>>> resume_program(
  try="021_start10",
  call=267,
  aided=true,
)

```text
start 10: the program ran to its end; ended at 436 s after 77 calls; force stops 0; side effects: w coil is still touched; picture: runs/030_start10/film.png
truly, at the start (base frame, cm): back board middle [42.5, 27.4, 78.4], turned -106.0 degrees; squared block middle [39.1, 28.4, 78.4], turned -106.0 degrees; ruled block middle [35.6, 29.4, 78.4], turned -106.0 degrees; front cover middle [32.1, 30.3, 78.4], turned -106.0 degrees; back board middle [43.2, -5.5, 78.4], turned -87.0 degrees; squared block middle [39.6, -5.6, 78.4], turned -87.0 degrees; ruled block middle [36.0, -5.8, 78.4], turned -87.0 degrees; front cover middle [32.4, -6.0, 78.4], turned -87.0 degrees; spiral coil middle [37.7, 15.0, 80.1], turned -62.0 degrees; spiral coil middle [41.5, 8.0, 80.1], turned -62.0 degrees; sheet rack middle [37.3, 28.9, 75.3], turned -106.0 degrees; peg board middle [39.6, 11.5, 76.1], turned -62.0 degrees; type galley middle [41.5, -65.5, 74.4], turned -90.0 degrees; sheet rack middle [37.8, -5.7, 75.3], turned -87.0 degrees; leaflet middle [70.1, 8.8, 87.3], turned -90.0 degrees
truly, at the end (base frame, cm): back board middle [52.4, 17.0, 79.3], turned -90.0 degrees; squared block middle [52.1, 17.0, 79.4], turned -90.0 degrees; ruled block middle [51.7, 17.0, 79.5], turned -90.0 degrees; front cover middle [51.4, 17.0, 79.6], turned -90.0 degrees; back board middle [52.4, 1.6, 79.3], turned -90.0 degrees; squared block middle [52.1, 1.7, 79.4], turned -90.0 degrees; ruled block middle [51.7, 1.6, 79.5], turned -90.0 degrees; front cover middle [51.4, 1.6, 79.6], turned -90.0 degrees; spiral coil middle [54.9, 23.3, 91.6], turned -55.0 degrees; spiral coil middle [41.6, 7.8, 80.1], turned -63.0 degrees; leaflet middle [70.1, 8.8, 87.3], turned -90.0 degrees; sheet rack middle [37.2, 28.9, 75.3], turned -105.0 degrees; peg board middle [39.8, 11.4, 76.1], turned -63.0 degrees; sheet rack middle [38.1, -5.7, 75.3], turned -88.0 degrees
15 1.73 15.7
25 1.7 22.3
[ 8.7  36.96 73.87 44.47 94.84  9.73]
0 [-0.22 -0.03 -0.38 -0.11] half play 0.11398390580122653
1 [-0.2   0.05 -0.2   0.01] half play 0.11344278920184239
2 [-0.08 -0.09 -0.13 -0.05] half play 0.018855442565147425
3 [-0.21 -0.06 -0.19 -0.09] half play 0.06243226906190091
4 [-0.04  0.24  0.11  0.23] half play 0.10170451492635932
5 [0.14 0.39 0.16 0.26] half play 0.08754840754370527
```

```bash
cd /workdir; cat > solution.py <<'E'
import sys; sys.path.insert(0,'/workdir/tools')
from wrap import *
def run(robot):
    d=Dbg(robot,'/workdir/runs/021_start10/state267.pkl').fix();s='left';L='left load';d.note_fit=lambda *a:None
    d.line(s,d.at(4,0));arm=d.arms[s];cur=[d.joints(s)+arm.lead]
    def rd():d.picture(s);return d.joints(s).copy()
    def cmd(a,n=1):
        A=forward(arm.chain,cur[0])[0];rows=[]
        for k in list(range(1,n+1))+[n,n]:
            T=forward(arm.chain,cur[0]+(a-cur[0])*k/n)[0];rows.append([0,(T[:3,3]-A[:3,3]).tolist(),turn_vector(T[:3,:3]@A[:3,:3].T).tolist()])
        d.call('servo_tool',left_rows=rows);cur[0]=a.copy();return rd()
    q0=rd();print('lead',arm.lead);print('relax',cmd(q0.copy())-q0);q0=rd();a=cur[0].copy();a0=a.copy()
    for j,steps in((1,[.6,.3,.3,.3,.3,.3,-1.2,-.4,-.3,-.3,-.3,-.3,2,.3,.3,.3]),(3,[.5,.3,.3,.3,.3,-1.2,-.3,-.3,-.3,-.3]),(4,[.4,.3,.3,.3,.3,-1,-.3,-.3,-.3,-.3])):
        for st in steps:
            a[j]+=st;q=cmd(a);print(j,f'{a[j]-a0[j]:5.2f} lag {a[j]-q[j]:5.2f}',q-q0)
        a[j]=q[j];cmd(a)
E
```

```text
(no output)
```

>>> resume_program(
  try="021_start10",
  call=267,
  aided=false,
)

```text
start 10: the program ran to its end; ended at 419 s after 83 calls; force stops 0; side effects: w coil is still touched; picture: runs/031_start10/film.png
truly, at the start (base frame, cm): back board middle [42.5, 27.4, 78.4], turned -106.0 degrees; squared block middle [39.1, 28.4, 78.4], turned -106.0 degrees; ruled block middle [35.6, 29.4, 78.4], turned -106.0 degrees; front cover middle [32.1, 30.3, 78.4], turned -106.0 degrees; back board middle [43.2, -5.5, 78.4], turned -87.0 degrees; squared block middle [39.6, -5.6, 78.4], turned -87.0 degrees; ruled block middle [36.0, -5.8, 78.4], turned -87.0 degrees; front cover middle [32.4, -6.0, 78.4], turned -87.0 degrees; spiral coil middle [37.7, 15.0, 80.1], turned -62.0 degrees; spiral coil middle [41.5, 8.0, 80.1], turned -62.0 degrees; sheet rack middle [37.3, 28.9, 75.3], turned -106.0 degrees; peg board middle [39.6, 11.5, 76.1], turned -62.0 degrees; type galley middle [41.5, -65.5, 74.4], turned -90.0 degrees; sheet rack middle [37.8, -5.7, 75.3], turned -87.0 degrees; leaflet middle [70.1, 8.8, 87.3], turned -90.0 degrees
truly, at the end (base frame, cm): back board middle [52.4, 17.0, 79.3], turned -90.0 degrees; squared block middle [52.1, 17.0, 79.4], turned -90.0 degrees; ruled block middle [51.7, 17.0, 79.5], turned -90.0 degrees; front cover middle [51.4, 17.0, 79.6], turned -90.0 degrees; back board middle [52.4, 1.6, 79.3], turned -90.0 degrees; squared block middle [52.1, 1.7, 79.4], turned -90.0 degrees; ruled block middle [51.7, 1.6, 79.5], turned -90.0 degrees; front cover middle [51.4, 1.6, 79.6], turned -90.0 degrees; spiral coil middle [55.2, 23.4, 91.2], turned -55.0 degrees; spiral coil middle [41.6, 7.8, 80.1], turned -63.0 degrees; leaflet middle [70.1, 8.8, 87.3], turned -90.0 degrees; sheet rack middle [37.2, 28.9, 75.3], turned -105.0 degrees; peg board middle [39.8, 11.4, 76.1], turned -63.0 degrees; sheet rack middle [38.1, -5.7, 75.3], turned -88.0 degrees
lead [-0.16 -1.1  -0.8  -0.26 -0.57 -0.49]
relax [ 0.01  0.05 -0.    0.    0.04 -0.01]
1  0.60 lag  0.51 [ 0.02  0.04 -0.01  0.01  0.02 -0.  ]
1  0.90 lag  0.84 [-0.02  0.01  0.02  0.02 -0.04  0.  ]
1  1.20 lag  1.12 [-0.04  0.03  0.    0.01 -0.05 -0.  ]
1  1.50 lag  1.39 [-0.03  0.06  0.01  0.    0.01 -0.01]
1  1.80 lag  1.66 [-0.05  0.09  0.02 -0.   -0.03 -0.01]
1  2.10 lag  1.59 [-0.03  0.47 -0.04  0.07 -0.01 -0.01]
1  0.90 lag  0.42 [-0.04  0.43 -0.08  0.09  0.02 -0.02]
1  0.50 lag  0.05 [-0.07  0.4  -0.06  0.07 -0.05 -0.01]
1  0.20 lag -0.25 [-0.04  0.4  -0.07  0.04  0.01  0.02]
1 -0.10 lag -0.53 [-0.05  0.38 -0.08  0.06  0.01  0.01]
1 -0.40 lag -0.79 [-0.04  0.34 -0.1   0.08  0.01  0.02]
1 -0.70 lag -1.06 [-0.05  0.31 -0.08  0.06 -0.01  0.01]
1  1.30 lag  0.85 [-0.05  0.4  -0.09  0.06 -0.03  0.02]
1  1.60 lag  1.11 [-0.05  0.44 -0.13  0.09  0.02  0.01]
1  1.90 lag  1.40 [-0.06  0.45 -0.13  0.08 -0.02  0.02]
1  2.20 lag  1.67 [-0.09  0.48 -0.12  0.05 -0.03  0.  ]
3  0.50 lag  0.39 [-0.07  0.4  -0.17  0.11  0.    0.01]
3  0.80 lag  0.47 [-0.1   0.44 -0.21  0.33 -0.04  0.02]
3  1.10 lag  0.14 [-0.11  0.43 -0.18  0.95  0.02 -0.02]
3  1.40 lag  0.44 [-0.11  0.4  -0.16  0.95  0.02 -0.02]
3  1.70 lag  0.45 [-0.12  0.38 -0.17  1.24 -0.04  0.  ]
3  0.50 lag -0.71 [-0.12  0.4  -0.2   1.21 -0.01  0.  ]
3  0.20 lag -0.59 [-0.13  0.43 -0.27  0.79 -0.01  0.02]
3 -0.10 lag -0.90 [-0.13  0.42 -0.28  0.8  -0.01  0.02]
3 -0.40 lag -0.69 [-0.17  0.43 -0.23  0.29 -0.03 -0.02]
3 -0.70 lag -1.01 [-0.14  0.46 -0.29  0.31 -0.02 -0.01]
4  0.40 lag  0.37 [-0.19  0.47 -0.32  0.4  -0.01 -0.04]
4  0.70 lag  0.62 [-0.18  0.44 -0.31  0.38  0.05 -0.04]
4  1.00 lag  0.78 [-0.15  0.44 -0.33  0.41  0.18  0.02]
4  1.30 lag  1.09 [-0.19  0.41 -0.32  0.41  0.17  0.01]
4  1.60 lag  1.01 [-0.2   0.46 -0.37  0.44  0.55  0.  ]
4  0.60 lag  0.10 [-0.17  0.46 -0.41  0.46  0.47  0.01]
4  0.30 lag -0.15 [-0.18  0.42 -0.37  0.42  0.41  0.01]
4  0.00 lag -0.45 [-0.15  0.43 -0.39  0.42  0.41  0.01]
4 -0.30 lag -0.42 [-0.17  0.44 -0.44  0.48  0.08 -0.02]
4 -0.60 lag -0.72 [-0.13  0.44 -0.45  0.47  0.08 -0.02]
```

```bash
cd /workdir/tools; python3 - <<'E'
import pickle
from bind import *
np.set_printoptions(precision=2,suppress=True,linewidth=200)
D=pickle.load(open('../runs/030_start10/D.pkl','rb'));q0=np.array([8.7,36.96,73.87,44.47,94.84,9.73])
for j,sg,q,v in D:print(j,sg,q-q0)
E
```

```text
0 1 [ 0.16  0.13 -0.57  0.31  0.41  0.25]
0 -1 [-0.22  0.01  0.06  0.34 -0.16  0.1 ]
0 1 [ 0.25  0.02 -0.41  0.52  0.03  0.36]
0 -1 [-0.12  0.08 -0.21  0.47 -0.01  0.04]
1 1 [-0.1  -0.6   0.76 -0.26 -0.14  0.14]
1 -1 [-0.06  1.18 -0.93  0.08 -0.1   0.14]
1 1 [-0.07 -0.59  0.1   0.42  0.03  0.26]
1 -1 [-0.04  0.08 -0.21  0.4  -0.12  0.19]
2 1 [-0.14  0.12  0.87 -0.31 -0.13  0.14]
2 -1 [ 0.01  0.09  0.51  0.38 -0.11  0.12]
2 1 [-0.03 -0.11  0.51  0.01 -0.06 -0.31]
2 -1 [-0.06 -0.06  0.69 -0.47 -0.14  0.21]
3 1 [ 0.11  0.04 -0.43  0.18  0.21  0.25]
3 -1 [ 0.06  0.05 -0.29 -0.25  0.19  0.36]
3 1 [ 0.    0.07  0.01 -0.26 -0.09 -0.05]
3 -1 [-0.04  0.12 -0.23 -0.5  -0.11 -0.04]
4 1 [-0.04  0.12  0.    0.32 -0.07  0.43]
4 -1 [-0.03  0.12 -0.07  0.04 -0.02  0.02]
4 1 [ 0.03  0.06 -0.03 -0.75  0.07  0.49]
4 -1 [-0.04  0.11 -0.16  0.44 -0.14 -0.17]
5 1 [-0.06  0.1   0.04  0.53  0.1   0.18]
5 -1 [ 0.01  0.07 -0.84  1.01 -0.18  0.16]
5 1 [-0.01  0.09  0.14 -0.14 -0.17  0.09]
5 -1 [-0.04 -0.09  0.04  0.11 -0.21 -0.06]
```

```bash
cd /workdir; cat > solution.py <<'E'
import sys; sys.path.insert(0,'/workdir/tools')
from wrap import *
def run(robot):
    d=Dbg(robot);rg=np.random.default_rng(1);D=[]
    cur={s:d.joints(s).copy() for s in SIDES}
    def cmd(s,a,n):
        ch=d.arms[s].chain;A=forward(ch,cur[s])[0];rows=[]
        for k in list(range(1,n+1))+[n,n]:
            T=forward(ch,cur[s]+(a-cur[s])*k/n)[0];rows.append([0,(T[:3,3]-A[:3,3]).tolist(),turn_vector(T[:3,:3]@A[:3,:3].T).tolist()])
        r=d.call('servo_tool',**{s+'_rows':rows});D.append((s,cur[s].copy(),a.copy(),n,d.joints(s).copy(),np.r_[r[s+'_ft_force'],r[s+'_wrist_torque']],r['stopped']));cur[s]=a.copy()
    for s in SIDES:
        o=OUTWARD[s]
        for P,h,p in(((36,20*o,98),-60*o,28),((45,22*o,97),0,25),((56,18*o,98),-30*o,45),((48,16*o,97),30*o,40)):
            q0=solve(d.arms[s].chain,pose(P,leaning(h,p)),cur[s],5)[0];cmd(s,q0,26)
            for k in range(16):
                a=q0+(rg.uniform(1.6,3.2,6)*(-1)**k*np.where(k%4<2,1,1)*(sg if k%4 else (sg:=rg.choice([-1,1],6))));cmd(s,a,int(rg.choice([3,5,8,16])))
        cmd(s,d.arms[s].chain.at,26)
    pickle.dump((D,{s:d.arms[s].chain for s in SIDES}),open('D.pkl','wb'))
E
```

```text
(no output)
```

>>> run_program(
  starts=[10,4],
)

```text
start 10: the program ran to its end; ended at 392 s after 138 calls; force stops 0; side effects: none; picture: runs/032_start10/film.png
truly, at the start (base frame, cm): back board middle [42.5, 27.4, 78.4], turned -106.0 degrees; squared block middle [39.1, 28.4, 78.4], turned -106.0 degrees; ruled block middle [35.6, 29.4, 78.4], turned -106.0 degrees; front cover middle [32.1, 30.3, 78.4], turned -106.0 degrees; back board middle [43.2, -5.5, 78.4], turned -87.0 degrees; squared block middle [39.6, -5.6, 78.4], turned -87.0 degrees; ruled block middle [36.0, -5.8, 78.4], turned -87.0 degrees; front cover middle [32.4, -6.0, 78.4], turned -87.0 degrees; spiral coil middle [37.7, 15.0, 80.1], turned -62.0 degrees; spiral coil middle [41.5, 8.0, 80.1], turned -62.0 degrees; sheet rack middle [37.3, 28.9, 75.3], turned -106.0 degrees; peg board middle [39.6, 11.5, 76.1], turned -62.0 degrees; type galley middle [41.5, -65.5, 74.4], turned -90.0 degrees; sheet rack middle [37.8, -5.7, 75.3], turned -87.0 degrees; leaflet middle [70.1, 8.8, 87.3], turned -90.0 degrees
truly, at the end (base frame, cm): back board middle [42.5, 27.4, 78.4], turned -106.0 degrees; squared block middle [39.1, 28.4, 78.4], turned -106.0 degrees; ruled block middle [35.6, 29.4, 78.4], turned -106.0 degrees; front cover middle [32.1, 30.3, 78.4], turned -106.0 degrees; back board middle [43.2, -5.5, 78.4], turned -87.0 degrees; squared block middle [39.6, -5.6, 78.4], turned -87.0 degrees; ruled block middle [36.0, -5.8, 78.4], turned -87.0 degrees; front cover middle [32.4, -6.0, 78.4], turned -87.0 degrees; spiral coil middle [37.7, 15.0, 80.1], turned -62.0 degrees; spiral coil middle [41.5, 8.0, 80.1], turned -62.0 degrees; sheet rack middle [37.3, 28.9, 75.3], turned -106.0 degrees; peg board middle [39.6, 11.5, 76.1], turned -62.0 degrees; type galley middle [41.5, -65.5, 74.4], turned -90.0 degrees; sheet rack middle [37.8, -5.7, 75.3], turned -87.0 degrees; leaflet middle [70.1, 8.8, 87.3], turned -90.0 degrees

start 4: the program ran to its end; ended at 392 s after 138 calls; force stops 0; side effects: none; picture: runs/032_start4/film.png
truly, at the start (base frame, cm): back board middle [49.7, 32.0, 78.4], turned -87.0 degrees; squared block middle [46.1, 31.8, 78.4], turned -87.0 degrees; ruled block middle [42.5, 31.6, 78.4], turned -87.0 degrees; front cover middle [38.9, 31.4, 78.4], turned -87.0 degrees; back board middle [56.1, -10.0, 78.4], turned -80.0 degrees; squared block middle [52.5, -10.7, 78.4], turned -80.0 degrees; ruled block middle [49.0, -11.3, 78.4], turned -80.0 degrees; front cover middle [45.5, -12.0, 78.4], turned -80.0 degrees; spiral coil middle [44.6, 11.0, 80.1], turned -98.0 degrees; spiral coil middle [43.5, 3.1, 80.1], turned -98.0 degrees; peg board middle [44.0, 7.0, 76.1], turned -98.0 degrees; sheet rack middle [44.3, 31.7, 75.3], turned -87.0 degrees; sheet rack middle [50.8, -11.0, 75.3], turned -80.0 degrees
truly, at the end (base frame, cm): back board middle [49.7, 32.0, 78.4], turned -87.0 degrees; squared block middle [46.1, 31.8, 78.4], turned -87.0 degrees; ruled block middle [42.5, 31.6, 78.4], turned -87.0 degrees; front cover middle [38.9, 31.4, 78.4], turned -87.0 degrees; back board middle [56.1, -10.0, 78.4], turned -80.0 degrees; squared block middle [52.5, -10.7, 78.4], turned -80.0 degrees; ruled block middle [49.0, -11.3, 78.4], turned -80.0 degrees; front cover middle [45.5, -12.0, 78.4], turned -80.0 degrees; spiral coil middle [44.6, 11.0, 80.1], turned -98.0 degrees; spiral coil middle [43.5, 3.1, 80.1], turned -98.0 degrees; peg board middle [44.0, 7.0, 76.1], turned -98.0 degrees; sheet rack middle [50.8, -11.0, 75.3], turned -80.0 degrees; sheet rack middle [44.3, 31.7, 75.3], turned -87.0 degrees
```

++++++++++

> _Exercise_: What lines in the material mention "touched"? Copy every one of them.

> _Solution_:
start 10: the program ran to its end; ended at 436 s after 77 calls; force stops 0; side effects: w coil is still touched; picture: runs/030_start10/film.png
start 10: the program ran to its end; ended at 419 s after 83 calls; force stops 0; side effects: w coil is still touched; picture: runs/031_start10/film.png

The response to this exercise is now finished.